The books are actually a scathing critique of deindustrialization. These guys didn't just wake up and decide to be junkies for fun. They were living in a vacuum where the old jobs—the docks, the factories—were gone. Heroin filled the void. It was a "lifestyle choice" because society hadn't offered them any other viable ones.
Begbie: More Than a Cartoon Psychopath
In the movies, Francis Begbie is a terrifying force of nature. In the books? He’s even worse, but also more complex.
Welsh uses Begbie to explore a specific type of Scottish masculinity—one built on repressed trauma and performative violence. In The Blade Artist, we see a man trying to suppress the monster inside him through art. It’s a fascinating look at whether people can actually change or if we’re just hard-wired by our environment.
Most people think Begbie is just "the crazy one." Welsh shows us he's the product of a very specific, very broken social structure. He’s the shadow that follows the other three, the physical manifestation of the consequences they can’t run away from.
Tips for Your First Read
If you’re diving into this world for the first time, don't start with the sequels.
- Start with the original Trainspotting. It’s the heart of everything.
- Read it out loud. If a sentence doesn't make sense, say it at a normal speaking pace. The sounds will tell you what the words mean.
- Check the Glossary. Most editions have a glossary in the back for the slang. Use it.

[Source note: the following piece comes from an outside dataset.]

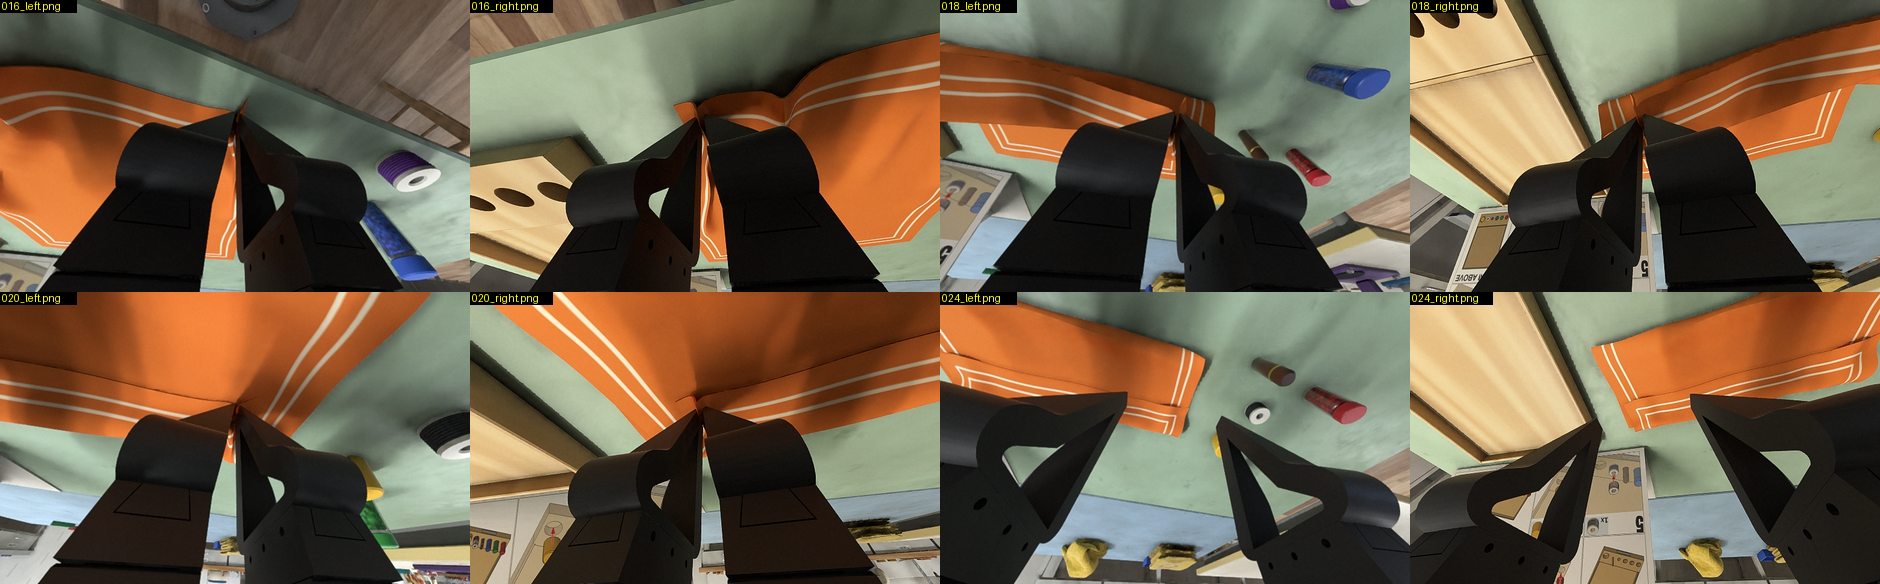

- Watch the chronology. You don't have to read Skagboys first. In fact, reading it after the original makes the tragedy of their downfall feel more earned.
What’s Next?
The "Leithverse" is bigger than just these characters. If you finish the Irvine Welsh Trainspotting books and want more, you should check out Glue. It’s a standalone novel, but characters from the Trainspotting world pop up in the background. It’s like the Marvel Cinematic Universe, but with more swearing and less spandex.
Welsh is still writing. He’s still angry. And as long as there’s a wealth gap and a sense of social displacement, these books are going to stay relevant. They aren't just "drug books." They’re historical documents of a lost generation.
Your next move: Pick up a physical copy of Trainspotting—the dialect is much easier to parse on paper than on an e-reader—and commit to the first fifty pages without stopping. Once you find the rhythm, you won't be able to put it down.